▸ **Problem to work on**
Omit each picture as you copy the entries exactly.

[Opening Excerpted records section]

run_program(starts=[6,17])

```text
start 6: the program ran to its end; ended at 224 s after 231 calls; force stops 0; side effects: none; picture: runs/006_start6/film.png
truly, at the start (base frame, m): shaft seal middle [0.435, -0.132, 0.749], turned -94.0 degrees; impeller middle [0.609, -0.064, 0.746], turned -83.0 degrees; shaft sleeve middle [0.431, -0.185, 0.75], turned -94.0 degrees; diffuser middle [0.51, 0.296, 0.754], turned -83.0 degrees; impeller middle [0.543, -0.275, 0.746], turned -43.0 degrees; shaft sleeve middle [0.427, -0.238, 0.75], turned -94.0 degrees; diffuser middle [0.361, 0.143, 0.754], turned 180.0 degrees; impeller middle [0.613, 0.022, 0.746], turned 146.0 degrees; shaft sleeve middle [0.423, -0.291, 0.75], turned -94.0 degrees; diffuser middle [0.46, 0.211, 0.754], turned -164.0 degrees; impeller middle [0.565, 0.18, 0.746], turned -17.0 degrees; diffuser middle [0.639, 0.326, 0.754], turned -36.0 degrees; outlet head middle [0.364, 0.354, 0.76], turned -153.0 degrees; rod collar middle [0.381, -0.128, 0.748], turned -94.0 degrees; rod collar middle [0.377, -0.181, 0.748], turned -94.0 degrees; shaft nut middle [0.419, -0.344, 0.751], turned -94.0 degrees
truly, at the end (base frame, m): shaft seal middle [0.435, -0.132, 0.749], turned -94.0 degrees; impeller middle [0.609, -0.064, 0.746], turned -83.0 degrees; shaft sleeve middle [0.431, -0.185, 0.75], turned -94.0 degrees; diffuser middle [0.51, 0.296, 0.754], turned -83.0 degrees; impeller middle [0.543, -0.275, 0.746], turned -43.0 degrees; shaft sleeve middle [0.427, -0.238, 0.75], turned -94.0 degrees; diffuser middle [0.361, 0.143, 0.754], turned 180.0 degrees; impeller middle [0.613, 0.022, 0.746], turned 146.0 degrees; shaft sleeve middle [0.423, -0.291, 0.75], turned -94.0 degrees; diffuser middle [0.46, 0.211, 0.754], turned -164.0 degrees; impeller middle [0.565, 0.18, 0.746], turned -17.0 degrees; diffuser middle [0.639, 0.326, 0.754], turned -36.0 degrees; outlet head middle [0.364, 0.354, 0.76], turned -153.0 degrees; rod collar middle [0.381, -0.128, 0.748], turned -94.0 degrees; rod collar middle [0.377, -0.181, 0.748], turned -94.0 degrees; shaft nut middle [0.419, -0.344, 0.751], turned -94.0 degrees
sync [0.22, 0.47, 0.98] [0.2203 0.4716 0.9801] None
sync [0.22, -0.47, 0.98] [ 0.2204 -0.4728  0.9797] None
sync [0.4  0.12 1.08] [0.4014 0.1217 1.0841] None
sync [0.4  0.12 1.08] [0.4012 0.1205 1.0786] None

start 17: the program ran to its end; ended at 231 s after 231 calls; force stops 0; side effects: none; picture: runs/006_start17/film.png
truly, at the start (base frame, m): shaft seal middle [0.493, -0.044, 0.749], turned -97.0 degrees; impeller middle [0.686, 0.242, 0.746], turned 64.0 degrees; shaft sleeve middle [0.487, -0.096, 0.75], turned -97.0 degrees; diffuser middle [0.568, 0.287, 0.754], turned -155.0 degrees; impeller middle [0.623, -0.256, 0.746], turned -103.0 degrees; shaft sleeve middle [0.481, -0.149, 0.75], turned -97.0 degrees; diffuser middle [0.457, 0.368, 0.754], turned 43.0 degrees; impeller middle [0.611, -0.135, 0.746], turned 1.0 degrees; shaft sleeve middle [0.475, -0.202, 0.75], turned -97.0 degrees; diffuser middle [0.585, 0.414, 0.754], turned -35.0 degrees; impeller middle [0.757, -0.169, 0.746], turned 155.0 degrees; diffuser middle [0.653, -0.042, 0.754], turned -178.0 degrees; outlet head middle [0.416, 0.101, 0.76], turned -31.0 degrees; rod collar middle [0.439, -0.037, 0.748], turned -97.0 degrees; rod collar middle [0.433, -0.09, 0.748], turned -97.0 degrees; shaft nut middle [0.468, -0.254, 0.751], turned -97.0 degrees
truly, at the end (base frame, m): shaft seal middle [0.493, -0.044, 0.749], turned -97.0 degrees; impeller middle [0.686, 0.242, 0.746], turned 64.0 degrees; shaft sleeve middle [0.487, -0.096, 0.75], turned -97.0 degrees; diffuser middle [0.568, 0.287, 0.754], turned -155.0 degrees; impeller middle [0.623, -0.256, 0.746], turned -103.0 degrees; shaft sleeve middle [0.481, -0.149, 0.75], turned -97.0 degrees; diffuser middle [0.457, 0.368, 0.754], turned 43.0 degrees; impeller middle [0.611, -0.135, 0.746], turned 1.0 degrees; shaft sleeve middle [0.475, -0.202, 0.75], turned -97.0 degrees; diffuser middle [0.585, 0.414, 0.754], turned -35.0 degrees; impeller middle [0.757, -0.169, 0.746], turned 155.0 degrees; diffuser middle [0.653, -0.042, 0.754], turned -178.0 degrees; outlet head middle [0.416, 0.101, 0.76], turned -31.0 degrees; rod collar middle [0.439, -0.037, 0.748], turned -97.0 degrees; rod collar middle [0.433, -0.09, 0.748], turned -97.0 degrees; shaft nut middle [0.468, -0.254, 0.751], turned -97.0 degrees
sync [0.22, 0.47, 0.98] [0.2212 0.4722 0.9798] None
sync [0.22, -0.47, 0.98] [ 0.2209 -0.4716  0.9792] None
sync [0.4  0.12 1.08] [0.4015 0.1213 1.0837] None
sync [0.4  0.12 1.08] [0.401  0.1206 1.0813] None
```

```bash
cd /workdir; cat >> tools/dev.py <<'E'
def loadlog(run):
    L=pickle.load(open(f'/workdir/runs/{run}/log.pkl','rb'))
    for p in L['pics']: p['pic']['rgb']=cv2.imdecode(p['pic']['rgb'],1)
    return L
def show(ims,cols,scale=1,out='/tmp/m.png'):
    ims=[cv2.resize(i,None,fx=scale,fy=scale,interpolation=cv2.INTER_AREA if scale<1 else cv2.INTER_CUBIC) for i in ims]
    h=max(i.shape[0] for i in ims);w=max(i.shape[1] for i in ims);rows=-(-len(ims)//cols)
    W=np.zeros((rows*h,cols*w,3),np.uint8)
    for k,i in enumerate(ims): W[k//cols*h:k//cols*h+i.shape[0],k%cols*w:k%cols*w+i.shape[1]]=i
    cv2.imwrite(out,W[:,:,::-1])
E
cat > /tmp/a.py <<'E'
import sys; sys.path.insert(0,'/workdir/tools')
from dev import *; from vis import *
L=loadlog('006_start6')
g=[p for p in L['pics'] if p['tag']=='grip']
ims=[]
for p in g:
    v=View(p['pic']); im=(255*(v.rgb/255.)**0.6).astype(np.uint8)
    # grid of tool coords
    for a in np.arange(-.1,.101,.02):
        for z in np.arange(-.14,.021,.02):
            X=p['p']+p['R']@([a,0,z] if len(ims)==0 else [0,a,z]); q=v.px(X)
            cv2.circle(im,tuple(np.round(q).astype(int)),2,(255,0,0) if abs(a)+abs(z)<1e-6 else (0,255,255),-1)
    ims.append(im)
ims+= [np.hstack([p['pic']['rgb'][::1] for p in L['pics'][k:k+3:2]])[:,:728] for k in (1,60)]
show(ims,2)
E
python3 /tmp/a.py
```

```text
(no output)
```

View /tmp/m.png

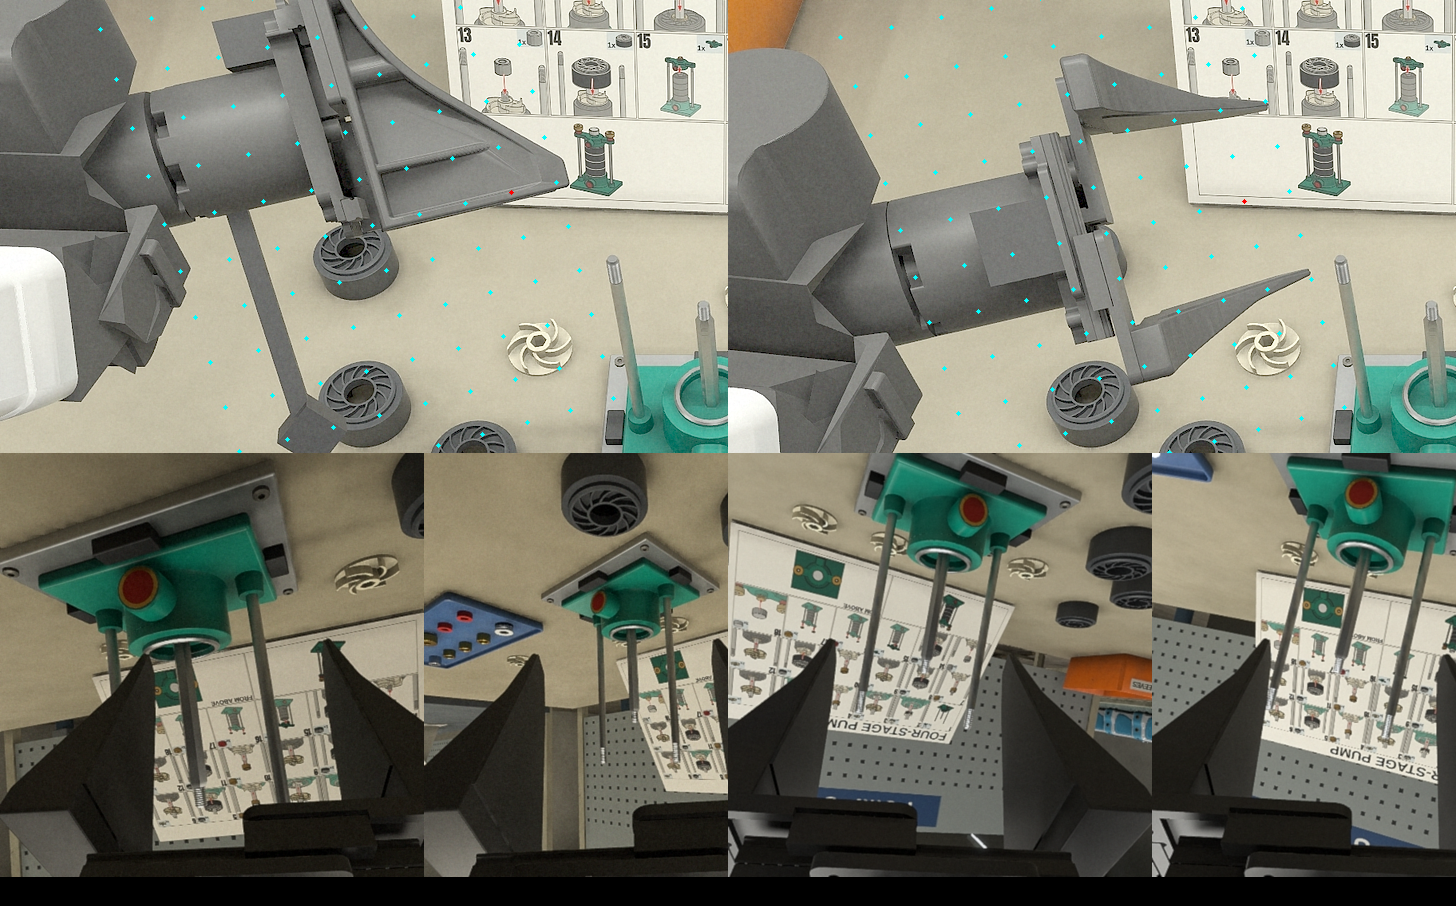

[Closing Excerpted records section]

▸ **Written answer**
run_program(starts=[6,17])

```text
start 6: the program ran to its end; ended at 224 s after 231 calls; force stops 0; side effects: none; picture: runs/006_start6/film.png
truly, at the start (base frame, m): shaft seal middle [0.435, -0.132, 0.749], turned -94.0 degrees; impeller middle [0.609, -0.064, 0.746], turned -83.0 degrees; shaft sleeve middle [0.431, -0.185, 0.75], turned -94.0 degrees; diffuser middle [0.51, 0.296, 0.754], turned -83.0 degrees; impeller middle [0.543, -0.275, 0.746], turned -43.0 degrees; shaft sleeve middle [0.427, -0.238, 0.75], turned -94.0 degrees; diffuser middle [0.361, 0.143, 0.754], turned 180.0 degrees; impeller middle [0.613, 0.022, 0.746], turned 146.0 degrees; shaft sleeve middle [0.423, -0.291, 0.75], turned -94.0 degrees; diffuser middle [0.46, 0.211, 0.754], turned -164.0 degrees; impeller middle [0.565, 0.18, 0.746], turned -17.0 degrees; diffuser middle [0.639, 0.326, 0.754], turned -36.0 degrees; outlet head middle [0.364, 0.354, 0.76], turned -153.0 degrees; rod collar middle [0.381, -0.128, 0.748], turned -94.0 degrees; rod collar middle [0.377, -0.181, 0.748], turned -94.0 degrees; shaft nut middle [0.419, -0.344, 0.751], turned -94.0 degrees
truly, at the end (base frame, m): shaft seal middle [0.435, -0.132, 0.749], turned -94.0 degrees; impeller middle [0.609, -0.064, 0.746], turned -83.0 degrees; shaft sleeve middle [0.431, -0.185, 0.75], turned -94.0 degrees; diffuser middle [0.51, 0.296, 0.754], turned -83.0 degrees; impeller middle [0.543, -0.275, 0.746], turned -43.0 degrees; shaft sleeve middle [0.427, -0.238, 0.75], turned -94.0 degrees; diffuser middle [0.361, 0.143, 0.754], turned 180.0 degrees; impeller middle [0.613, 0.022, 0.746], turned 146.0 degrees; shaft sleeve middle [0.423, -0.291, 0.75], turned -94.0 degrees; diffuser middle [0.46, 0.211, 0.754], turned -164.0 degrees; impeller middle [0.565, 0.18, 0.746], turned -17.0 degrees; diffuser middle [0.639, 0.326, 0.754], turned -36.0 degrees; outlet head middle [0.364, 0.354, 0.76], turned -153.0 degrees; rod collar middle [0.381, -0.128, 0.748], turned -94.0 degrees; rod collar middle [0.377, -0.181, 0.748], turned -94.0 degrees; shaft nut middle [0.419, -0.344, 0.751], turned -94.0 degrees
sync [0.22, 0.47, 0.98] [0.2203 0.4716 0.9801] None
sync [0.22, -0.47, 0.98] [ 0.2204 -0.4728  0.9797] None
sync [0.4  0.12 1.08] [0.4014 0.1217 1.0841] None
sync [0.4  0.12 1.08] [0.4012 0.1205 1.0786] None

start 17: the program ran to its end; ended at 231 s after 231 calls; force stops 0; side effects: none; picture: runs/006_start17/film.png
truly, at the start (base frame, m): shaft seal middle [0.493, -0.044, 0.749], turned -97.0 degrees; impeller middle [0.686, 0.242, 0.746], turned 64.0 degrees; shaft sleeve middle [0.487, -0.096, 0.75], turned -97.0 degrees; diffuser middle [0.568, 0.287, 0.754], turned -155.0 degrees; impeller middle [0.623, -0.256, 0.746], turned -103.0 degrees; shaft sleeve middle [0.481, -0.149, 0.75], turned -97.0 degrees; diffuser middle [0.457, 0.368, 0.754], turned 43.0 degrees; impeller middle [0.611, -0.135, 0.746], turned 1.0 degrees; shaft sleeve middle [0.475, -0.202, 0.75], turned -97.0 degrees; diffuser middle [0.585, 0.414, 0.754], turned -35.0 degrees; impeller middle [0.757, -0.169, 0.746], turned 155.0 degrees; diffuser middle [0.653, -0.042, 0.754], turned -178.0 degrees; outlet head middle [0.416, 0.101, 0.76], turned -31.0 degrees; rod collar middle [0.439, -0.037, 0.748], turned -97.0 degrees; rod collar middle [0.433, -0.09, 0.748], turned -97.0 degrees; shaft nut middle [0.468, -0.254, 0.751], turned -97.0 degrees
truly, at the end (base frame, m): shaft seal middle [0.493, -0.044, 0.749], turned -97.0 degrees; impeller middle [0.686, 0.242, 0.746], turned 64.0 degrees; shaft sleeve middle [0.487, -0.096, 0.75], turned -97.0 degrees; diffuser middle [0.568, 0.287, 0.754], turned -155.0 degrees; impeller middle [0.623, -0.256, 0.746], turned -103.0 degrees; shaft sleeve middle [0.481, -0.149, 0.75], turned -97.0 degrees; diffuser middle [0.457, 0.368, 0.754], turned 43.0 degrees; impeller middle [0.611, -0.135, 0.746], turned 1.0 degrees; shaft sleeve middle [0.475, -0.202, 0.75], turned -97.0 degrees; diffuser middle [0.585, 0.414, 0.754], turned -35.0 degrees; impeller middle [0.757, -0.169, 0.746], turned 155.0 degrees; diffuser middle [0.653, -0.042, 0.754], turned -178.0 degrees; outlet head middle [0.416, 0.101, 0.76], turned -31.0 degrees; rod collar middle [0.439, -0.037, 0.748], turned -97.0 degrees; rod collar middle [0.433, -0.09, 0.748], turned -97.0 degrees; shaft nut middle [0.468, -0.254, 0.751], turned -97.0 degrees
sync [0.22, 0.47, 0.98] [0.2212 0.4722 0.9798] None
sync [0.22, -0.47, 0.98] [ 0.2209 -0.4716  0.9792] None
sync [0.4  0.12 1.08] [0.4015 0.1213 1.0837] None
sync [0.4  0.12 1.08] [0.401  0.1206 1.0813] None
```

```bash
cd /workdir; cat >> tools/dev.py <<'E'
def loadlog(run):
    L=pickle.load(open(f'/workdir/runs/{run}/log.pkl','rb'))
    for p in L['pics']: p['pic']['rgb']=cv2.imdecode(p['pic']['rgb'],1)
    return L
def show(ims,cols,scale=1,out='/tmp/m.png'):
    ims=[cv2.resize(i,None,fx=scale,fy=scale,interpolation=cv2.INTER_AREA if scale<1 else cv2.INTER_CUBIC) for i in ims]
    h=max(i.shape[0] for i in ims);w=max(i.shape[1] for i in ims);rows=-(-len(ims)//cols)
    W=np.zeros((rows*h,cols*w,3),np.uint8)
    for k,i in enumerate(ims): W[k//cols*h:k//cols*h+i.shape[0],k%cols*w:k%cols*w+i.shape[1]]=i
    cv2.imwrite(out,W[:,:,::-1])
E
cat > /tmp/a.py <<'E'
import sys; sys.path.insert(0,'/workdir/tools')
from dev import *; from vis import *
L=loadlog('006_start6')
g=[p for p in L['pics'] if p['tag']=='grip']
ims=[]
for p in g:
    v=View(p['pic']); im=(255*(v.rgb/255.)**0.6).astype(np.uint8)
    # grid of tool coords
    for a in np.arange(-.1,.101,.02):
        for z in np.arange(-.14,.021,.02):
            X=p['p']+p['R']@([a,0,z] if len(ims)==0 else [0,a,z]); q=v.px(X)
            cv2.circle(im,tuple(np.round(q).astype(int)),2,(255,0,0) if abs(a)+abs(z)<1e-6 else (0,255,255),-1)
    ims.append(im)
ims+= [np.hstack([p['pic']['rgb'][::1] for p in L['pics'][k:k+3:2]])[:,:728] for k in (1,60)]
show(ims,2)
E
python3 /tmp/a.py
```

```text
(no output)
```

View /tmp/m.png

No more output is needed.